Untuk jalur Humaniora dan Ilmu Sosial, AI mencetak 452 poin, melampaui capaian tertinggi manusia sebesar 434.
Hasil serupa terlihat di Kyoto University. Model tersebut memperoleh 771 poin pada ujian Fakultas Hukum, melampaui skor kelulusan tertinggi 734, serta 1.176 poin pada ujian Fakultas Kedokteran, lebih tinggi dari capaian terbaik manusia di angka 1.098.
Meski unggul dalam mata pelajaran kuantitatif dan analitis, performa AI tidak merata. Nilai esai Sejarah Dunia hanya mencapai sekitar 25%, kontras dengan capaian 90% pada ujian bahasa Inggris.
Uji coba ini menandai percepatan kemampuan AI dalam waktu singkat. Pada 2024, LifePrompt menguji model ChatGPT-4 dalam ujian University of Tokyo, namun gagal mencapai ambang kelulusan. Setahun kemudian, model o1 untuk pertama kalinya mampu melewati batas tersebut.
Lonjakan pada 2026 hingga melampaui seluruh peserta manusia dinilai sebagai perkembangan yang tidak banyak diperkirakan sebelumnya.
Pada Januari lalu, LifePrompt juga melaporkan model yang sama mencetak nilai sempurna di sembilan dari 15 mata pelajaran dalam ujian masuk terpadu Jepang, termasuk matematika, kimia, dan informatika, dengan akurasi keseluruhan mencapai 97%.

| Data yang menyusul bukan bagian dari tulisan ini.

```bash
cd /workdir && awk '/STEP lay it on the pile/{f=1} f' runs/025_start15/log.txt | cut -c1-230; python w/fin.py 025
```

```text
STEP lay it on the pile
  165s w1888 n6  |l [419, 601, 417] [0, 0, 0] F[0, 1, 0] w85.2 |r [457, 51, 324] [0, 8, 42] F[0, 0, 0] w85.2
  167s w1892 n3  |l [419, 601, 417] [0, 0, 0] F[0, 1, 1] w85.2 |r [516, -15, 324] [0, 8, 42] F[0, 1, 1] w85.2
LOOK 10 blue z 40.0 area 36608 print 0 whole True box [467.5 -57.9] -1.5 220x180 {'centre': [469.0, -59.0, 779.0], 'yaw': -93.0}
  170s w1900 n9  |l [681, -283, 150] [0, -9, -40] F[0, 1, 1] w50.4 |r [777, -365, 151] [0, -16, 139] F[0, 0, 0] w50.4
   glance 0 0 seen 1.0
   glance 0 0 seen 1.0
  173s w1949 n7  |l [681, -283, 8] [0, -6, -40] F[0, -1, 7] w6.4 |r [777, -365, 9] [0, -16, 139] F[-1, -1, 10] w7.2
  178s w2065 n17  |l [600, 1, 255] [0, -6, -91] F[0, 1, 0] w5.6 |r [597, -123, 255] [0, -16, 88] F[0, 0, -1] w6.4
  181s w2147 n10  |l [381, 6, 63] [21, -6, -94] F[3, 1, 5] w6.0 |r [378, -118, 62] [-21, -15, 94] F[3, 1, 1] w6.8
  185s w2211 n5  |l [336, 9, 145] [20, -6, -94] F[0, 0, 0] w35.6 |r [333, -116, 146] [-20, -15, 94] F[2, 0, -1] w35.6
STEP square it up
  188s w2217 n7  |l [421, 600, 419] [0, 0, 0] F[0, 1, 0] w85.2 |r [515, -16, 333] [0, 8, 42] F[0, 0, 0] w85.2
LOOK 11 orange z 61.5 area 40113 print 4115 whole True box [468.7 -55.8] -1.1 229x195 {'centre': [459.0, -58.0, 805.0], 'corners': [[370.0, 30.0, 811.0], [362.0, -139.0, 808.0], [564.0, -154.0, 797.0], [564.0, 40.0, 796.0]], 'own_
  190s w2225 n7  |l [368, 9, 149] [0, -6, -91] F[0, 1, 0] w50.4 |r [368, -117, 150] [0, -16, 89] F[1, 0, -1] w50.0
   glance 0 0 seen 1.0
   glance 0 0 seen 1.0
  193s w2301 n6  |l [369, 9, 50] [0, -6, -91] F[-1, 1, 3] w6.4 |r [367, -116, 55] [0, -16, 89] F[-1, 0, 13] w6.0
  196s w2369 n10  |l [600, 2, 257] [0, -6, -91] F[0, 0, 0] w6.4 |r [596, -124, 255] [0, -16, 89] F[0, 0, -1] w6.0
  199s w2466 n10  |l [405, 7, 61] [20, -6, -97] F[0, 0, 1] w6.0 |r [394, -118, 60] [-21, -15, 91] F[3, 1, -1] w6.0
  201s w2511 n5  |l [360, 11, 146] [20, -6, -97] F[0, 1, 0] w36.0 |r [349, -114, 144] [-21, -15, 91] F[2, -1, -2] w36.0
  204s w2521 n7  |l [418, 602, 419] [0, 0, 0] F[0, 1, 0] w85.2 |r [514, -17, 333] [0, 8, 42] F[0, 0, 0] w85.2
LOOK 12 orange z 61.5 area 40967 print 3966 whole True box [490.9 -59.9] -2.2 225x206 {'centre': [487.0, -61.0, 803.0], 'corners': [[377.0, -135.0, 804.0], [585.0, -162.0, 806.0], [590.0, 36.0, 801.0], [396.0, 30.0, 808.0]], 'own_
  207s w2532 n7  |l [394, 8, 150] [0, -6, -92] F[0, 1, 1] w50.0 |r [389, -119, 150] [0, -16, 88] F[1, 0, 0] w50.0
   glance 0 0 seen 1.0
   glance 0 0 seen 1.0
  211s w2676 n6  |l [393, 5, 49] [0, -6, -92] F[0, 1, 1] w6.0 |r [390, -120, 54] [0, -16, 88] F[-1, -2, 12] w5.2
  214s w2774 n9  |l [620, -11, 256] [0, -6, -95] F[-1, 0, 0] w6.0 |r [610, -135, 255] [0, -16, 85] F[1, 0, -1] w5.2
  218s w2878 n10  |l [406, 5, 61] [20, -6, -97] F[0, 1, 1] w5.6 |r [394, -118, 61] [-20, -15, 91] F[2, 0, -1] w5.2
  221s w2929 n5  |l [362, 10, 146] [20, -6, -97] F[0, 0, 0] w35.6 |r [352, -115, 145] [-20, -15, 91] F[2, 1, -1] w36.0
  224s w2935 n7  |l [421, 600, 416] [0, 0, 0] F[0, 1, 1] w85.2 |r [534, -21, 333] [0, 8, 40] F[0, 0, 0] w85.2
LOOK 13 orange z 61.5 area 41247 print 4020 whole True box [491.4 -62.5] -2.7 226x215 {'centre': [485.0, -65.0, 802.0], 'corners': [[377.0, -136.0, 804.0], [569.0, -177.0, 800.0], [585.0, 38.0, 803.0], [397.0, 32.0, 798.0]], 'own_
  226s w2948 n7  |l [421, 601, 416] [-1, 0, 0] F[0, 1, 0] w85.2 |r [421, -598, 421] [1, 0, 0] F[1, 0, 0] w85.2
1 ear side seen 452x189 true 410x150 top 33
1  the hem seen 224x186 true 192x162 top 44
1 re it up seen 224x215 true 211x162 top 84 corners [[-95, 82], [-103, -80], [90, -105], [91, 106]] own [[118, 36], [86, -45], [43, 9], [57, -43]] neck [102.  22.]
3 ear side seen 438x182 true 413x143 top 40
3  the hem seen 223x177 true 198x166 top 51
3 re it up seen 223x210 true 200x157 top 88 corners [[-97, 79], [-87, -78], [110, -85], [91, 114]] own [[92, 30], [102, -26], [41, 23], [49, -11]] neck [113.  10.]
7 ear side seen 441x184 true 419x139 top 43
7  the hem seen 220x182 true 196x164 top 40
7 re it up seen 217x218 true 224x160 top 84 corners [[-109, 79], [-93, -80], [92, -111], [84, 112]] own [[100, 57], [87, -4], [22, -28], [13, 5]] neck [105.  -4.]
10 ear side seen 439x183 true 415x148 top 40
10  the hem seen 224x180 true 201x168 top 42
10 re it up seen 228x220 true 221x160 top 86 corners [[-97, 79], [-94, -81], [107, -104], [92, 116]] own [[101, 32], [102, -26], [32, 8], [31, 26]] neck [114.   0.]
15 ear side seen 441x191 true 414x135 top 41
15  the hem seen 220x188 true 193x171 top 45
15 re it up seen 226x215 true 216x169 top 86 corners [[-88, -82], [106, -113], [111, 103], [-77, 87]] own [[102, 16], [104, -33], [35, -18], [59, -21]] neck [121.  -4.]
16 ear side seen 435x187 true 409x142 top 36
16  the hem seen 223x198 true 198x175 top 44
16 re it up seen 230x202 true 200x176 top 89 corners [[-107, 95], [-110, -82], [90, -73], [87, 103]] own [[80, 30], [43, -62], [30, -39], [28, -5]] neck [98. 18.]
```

Temuan ini kembali memantik diskusi mengenai relevansi ujian standar. Satoshi Kurihara, profesor di Keio University sekaligus ketua Masyarakat Kecerdasan Buatan Jepang, menilai perbandingan langsung antara manusia dan AI tidak sepenuhnya tepat.
"Sama seperti kalkulator yang dapat melakukan perhitungan lebih cepat dan lebih akurat daripada manusia, wajar saja jika AI mendapat nilai tinggi," ujarnya.
Ia menambahkan bahwa sistem seleksi saat ini perlu ditinjau ulang karena masih berfokus pada kemampuan mengingat dan berhitung.
Dari sisi industri, Satoshi Endo dari LifePrompt menyoroti implikasi jangka panjang bagi dunia usaha.
"Mengingat pesatnya perkembangan AI, perusahaan-perusahaan perlu mengadopsi AI dengan mempertimbangkan bagaimana operasional bisnis akan berjalan dalam 10 hingga 20 tahun ke depan," katanya.